I know that sounds like a bad joke. But it's no joke and the punch line can only increase the voting angst so many already have.

The presidential primaries are almost over, but that doesn't mean we can stop thinking about voters and the voting process. After all, what if a group of radical, senior-citizen nuns stormed a polling place and demanded to vote with expired ID's?

OK, so the nuns didn't actually storm their Indiana polling place -- shuffle was more like it -- but the voter identification saga continues with octogenarian nuns and teen-aged college students wrongly being turned away from the polls.

Just days after the Supreme Court's recent decision upholding the Indiana voter ID law that allows citizens to vote only if they have certain types of state-issued ID's, old and young alike were turned away from the polls, even though they were registered and otherwise entitled to case their ballots.

Supposedly, voter identification requirements are about preventing voter fraud. Maybe I'm going out on a limb here, but I'd be willing to bet my retirement account that those nuns weren't a bunch of over-the-hill Hell's Angels trying to crash the 2008 election party. If you're making an argument about procedural integrity, can you really argue with a straight face that the ladies wearing the habits are the ones we need to watch out for?

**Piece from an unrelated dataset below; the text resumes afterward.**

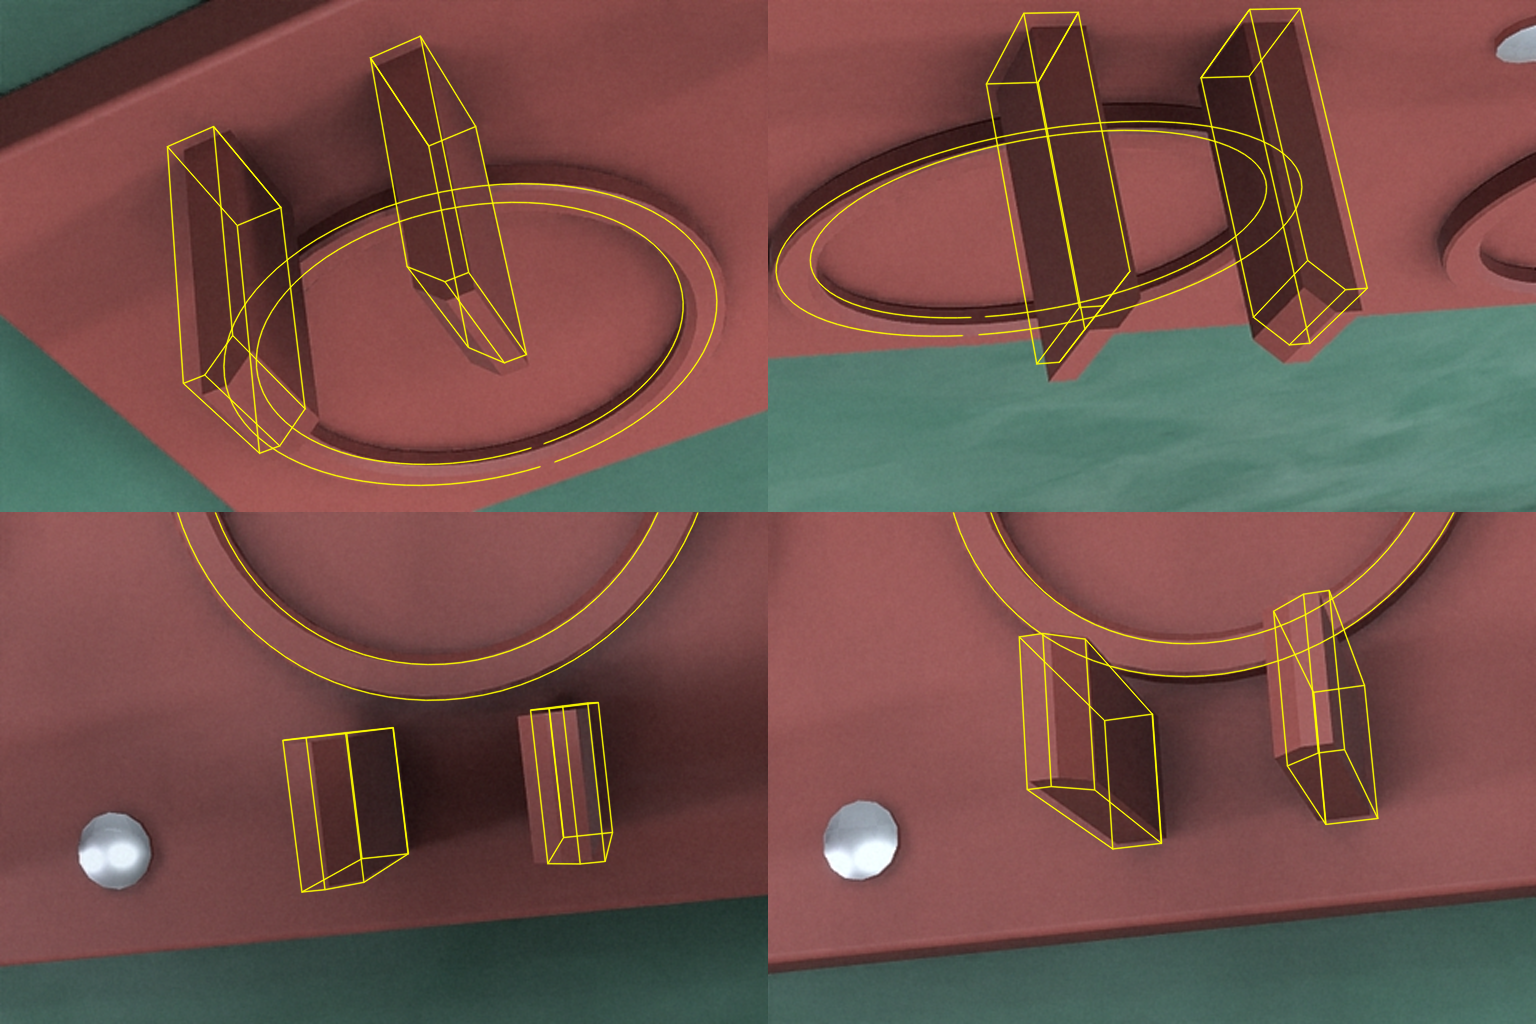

Sure, as a lawyer, I understand the argument of protecting the system, but it's not the electoral process this law is meant to protect -- it's preserving the GOP's hold on how the process works in the hopes that more Republican votes will count than Democratic ones.

Ally Klimkoski at Everyday Citizen blog writes about the details of other voters, in addition to those nuns, who also were sent packing in Indiana:

19-year old Angela Hiss, a sophomore and computer science major at the University of Notre Dame, was turned away from the [Indiana] polls ... as she attempted to vote in her first election. ... She presented several forms of identification - her school ID, a piece of mail that showed her campus address and an Illinois driver’s license – but was misinformed that she could not vote because she could not show in-state ID. ... Instead, they suggested visiting the local Department of Motor Vehicles to obtain the in-state identification required by Indiana’s newly-upheld law, an endeavor that could take hours, she explained. Furthermore, while the law allows her ten days to obtain the required ID from the DMV, Hiss’s travel plans [did] not give her time. As a result, she said, she [was] not be able to vote in the primary.

As for the poll workers, they also weren't telling people about the provisional ballot option. Dr. Clarissa Pinkola Estes at the Moderate Voice blog has an edgier version of what happened in Indiana:

These nuns, and others like them, who are elderly and, in many ways, are naive about the world, yet very sharp about the ‘other world,’ and yet have dedicated a lifetime to serving day in and day out, who have sacrificed so much, deserve to be treated far more decently than this. Far more. I see the reasons behind [the law] .

But also, there has to be a reasoned application of such a law, so that when one casts huge nets meant to catch the common fish, they do not also catch dolphins ... dolphins are mammals, not fish. Dolphins are disabled when stuck in nets underwater, not allowed to surface.

It makes no sense to deny the innocent their hard-won freedoms whilst trying to entrap the others.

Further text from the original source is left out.